Another related problem we looked at was that of simulating large scale CDNs. Simulations of CDNs requires maintenance of state for each simulated proxy. With large scale simulation the memory requirement becomes and bottleneck. We developed approximate state maintenance techniques using Bloomfilters and study their benefits of reduced memory usage and impact on accuracy.

    Scalable Techniques for Memory-efficient CDN Simulations [pdf]
    Purushottam Kulkarni, Weibo Gong and Prashant Shenoy
    Proceedings of the 12th WWW Conference (WWW 2003).
    Handling Client Mobility and Intermittent Connectivity in Mobile Web Accesses [pdf]
    Purushottam Kulkarni, Prashant Shenoy and Krithi Ramamritham
    Proceedings of the Conference on Mobile Data Management (MDM 2003).
    Scalable Consistency Maintenance in Content Distribution Networks using Cooperative Leases [pdf]
    Anoop Ninan, Purushottam Kulkarni, Prashant Shenoy, Krithi Ramamritham and Renu Tewari
    IEEE Transactions of Knowledge and Data Engineering, July/August 2003.
    Cooperative Leases: Scalable Consistency Maintenance in Content Distribution Networks [ps]
    Anoop Ninan, Purushottam Kulkarni, Prashant Shenoy, Krithi Ramamritham and Renu Tewari
    Proceedings of the 11th WWW Conference (WWW 2002).
    Chosen as the best paper in the performance category.
    Implications of Proxy Caching for Provisioning Servers and Networks (extended version) [pdf]
    Mohammad S. Raunak, Prashant Shenoy, Pawan Goyal, Krithi Ramamritham and Purushottam Kulkarni
    IEEE Journal on Selected Areas in Communications (JSAC), Sept. 2002.

Other Work

Data storage and communication capacities are ever-increasing, but significant benefits can still be obtained by reducing the number of bytes required to store or transmit an object. At IBM Research Labs, as an intern, I worked on developing a technique called REBL, Redundancy Elimination at the Block Level. The technique combines delta-encoding and duplicate block suppression for efficient and effective elimination of data redundancy.

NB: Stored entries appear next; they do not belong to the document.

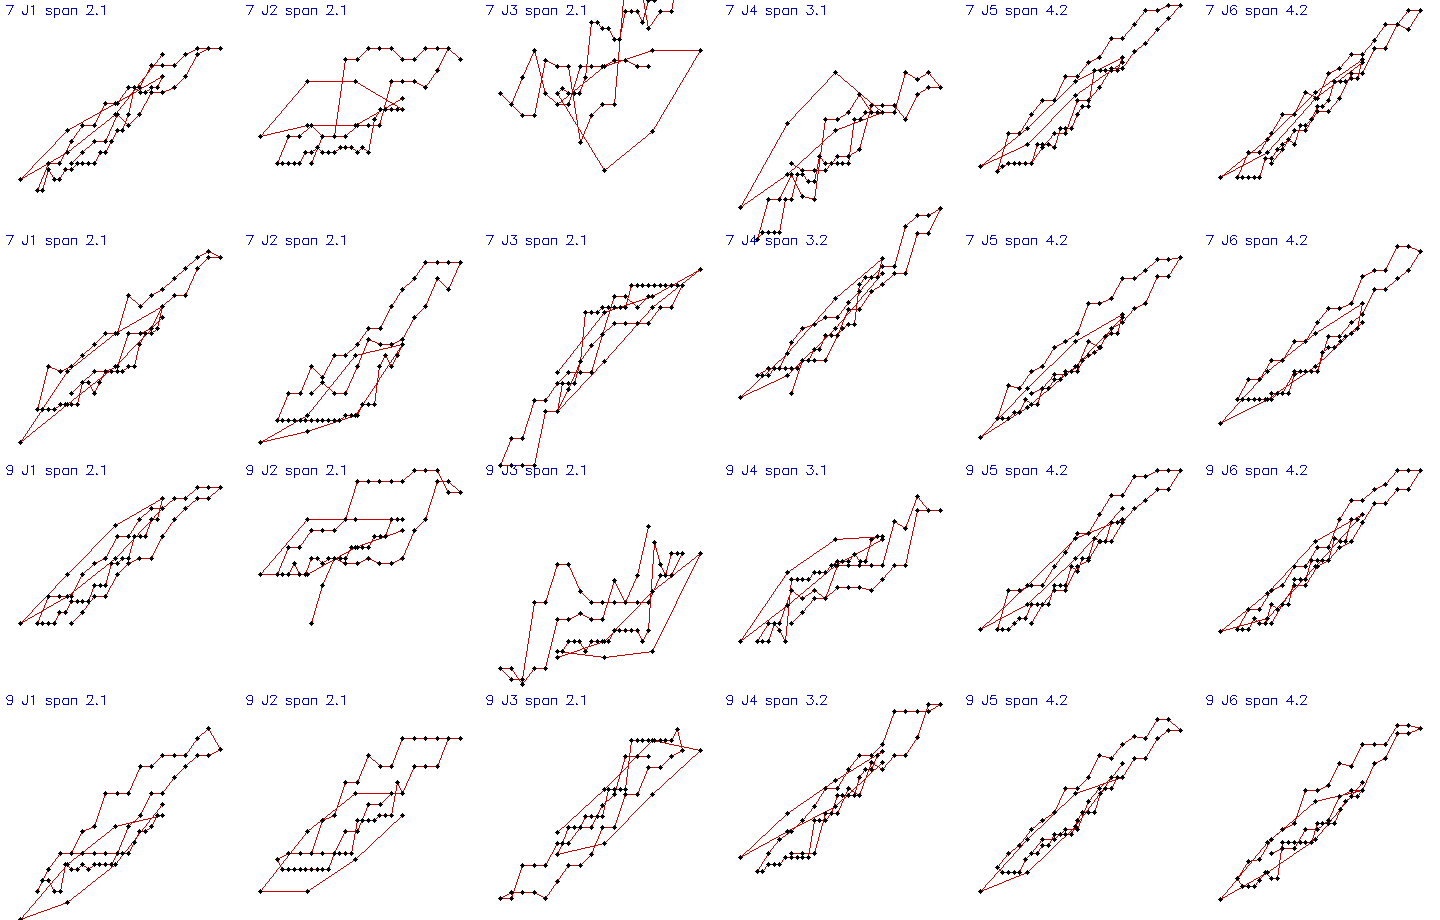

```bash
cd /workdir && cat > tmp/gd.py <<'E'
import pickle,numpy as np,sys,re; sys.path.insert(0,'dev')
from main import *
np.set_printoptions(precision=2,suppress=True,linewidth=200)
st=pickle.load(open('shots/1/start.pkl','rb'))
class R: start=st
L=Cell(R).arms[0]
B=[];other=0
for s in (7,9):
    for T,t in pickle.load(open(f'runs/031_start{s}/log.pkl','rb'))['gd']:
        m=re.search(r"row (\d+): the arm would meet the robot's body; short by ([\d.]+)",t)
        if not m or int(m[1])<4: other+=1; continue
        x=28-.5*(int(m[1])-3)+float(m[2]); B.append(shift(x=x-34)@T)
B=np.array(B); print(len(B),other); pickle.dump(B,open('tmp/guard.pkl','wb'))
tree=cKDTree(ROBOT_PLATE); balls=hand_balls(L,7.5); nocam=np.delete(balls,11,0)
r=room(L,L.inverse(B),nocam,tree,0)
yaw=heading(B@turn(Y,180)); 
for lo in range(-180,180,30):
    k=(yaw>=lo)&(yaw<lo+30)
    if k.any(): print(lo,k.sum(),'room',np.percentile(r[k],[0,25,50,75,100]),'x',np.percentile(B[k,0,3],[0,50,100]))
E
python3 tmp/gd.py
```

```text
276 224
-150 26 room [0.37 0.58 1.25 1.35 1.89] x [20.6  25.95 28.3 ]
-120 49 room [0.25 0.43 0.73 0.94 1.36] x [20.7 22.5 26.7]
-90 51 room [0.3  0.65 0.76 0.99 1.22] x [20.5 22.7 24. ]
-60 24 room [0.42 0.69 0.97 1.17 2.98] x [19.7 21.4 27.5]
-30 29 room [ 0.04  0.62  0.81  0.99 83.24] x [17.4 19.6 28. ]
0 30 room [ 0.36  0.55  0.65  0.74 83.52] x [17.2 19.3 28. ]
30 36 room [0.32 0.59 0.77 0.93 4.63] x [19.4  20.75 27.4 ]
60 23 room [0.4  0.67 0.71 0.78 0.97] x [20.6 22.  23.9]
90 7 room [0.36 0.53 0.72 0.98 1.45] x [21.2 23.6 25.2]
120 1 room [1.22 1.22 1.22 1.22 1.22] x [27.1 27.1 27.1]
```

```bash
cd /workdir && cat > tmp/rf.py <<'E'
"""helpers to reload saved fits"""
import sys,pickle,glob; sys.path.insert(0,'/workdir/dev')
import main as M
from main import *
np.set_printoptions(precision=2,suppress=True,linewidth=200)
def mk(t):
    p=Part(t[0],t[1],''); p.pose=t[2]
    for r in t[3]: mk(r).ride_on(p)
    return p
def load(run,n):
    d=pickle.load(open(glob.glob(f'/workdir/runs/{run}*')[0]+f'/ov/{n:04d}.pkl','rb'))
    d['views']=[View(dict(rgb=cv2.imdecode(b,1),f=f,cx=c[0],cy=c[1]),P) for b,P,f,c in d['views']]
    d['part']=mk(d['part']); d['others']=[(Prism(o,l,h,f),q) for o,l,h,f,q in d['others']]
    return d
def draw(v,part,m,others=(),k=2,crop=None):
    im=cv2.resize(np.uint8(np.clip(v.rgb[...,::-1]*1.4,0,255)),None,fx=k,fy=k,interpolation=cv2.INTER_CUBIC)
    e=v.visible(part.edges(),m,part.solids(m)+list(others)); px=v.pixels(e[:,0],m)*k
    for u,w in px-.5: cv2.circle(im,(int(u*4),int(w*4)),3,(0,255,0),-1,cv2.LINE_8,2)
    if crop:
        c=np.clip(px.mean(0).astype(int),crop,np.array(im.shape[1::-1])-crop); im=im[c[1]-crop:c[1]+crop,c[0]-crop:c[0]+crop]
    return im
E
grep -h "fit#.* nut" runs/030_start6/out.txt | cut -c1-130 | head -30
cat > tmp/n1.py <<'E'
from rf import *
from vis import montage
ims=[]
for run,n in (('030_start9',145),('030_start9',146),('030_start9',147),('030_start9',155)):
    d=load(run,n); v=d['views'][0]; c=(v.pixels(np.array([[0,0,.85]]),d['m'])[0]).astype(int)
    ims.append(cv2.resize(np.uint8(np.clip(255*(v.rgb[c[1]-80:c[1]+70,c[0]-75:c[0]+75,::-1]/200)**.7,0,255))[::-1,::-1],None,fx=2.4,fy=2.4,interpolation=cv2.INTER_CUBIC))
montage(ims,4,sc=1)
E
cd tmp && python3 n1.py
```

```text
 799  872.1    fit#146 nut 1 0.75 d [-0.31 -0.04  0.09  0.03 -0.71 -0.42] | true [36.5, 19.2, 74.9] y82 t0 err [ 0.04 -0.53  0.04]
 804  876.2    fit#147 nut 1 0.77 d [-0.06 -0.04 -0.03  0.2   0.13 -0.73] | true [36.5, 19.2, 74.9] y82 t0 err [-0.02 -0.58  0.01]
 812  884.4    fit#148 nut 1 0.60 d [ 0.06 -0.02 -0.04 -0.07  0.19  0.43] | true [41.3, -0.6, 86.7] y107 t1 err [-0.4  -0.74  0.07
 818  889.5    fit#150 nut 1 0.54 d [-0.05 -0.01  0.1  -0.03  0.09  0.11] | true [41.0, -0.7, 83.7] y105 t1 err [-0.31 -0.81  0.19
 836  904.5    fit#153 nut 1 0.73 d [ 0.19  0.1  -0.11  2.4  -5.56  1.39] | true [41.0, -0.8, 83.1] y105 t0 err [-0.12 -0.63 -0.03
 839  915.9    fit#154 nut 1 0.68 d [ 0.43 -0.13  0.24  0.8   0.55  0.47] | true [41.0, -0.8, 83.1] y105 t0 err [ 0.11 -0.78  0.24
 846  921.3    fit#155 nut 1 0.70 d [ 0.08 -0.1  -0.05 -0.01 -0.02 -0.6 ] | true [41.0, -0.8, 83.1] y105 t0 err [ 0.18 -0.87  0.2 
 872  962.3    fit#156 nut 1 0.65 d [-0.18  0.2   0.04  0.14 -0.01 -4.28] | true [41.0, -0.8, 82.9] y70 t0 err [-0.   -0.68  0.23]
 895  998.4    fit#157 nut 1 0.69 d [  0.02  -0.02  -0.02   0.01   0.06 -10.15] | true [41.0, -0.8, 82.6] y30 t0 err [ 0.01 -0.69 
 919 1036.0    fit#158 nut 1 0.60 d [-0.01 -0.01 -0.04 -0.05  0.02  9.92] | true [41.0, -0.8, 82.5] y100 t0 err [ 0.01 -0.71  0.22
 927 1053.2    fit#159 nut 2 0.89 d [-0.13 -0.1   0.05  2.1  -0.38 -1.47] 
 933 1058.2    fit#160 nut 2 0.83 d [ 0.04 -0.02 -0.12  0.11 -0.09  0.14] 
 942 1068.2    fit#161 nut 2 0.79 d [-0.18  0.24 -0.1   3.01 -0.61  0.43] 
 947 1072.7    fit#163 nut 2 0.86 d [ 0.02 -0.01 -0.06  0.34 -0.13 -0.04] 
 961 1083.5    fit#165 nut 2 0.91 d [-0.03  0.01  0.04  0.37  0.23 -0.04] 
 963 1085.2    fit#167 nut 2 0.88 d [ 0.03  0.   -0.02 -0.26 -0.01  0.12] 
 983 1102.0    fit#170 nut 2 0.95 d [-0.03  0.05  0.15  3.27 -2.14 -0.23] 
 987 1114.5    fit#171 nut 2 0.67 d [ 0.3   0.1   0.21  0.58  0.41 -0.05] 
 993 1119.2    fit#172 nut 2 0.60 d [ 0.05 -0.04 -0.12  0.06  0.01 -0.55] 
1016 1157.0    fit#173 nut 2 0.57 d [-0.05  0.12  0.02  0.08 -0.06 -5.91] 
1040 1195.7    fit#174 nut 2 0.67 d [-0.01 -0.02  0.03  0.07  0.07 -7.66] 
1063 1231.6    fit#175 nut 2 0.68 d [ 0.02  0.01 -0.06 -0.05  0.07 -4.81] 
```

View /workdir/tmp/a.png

QoS requirements for multimedia applications can be supported using both OS-level and Middleware techniques. I briefly worked on studying the benefits and tradeoffs of each approach.

Decision tree learning, is an extensively used supervised learning algorithm. As part of my Master's thesis, i developed a technique to parallelize the algorithm. The technique primarily used the MPI library for message passing and coordination.

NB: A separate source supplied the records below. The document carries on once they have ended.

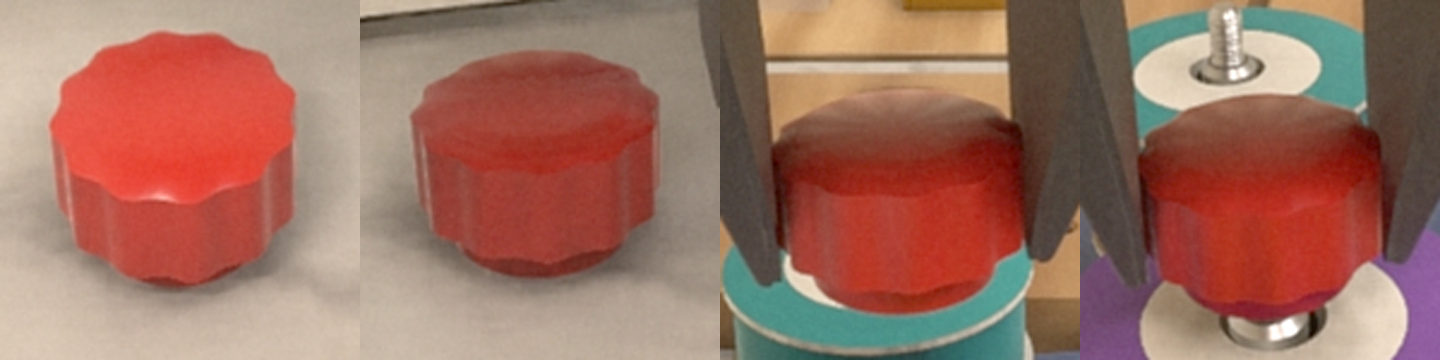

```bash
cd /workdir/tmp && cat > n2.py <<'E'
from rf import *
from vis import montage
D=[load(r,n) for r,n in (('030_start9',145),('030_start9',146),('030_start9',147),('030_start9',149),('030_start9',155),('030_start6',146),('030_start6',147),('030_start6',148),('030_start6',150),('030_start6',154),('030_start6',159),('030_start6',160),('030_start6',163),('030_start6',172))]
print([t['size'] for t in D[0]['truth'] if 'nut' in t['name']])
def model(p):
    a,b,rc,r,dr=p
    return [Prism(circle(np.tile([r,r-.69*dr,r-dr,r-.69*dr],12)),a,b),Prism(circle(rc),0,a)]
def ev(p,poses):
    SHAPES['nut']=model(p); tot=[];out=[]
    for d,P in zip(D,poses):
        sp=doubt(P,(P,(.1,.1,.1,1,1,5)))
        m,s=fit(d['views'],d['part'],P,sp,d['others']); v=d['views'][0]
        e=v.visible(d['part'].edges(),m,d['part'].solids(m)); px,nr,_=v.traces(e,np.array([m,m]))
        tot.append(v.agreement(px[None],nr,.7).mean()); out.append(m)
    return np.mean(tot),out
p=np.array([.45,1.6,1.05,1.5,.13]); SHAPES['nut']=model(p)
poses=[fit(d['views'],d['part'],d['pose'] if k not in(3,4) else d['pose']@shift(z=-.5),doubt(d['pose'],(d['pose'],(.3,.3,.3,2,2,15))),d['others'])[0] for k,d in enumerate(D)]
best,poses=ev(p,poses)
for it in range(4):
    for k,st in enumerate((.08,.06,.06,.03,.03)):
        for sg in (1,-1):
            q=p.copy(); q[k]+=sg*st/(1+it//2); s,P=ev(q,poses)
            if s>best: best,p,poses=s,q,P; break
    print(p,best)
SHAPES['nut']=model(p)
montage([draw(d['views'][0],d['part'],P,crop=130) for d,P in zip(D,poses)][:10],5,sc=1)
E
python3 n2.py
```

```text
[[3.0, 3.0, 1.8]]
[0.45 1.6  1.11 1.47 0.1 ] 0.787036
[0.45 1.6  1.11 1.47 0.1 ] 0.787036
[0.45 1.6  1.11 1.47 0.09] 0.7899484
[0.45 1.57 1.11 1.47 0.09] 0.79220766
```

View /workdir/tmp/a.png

    Redundancy Elimination within Large Collections of Files [pdf]
    Purushottam Kulkarni, Fred Douglis, Jason LaVoie and John M. Tracey Proceedings of the USENIX 2004 Annual Technical Conference, June 2004.

    Middleware versus Native OS Support: Architectural Considerations for Supporting Multimedia Applications [pdf]
    Prashant Shenoy, Saif Hasan, Purushottam Kulkarni and Krithi Ramamritham
    Proceedings of IEEE Real-time Technology and Applications Symposium (RTAS'02), September 2002.

    Some methods for parallelizing decision tree learning [pdf]
    Kulkarni, Purushottam (May 2000).
    Master's Thesis, University of Minnesota Duluth, Computer Science Department.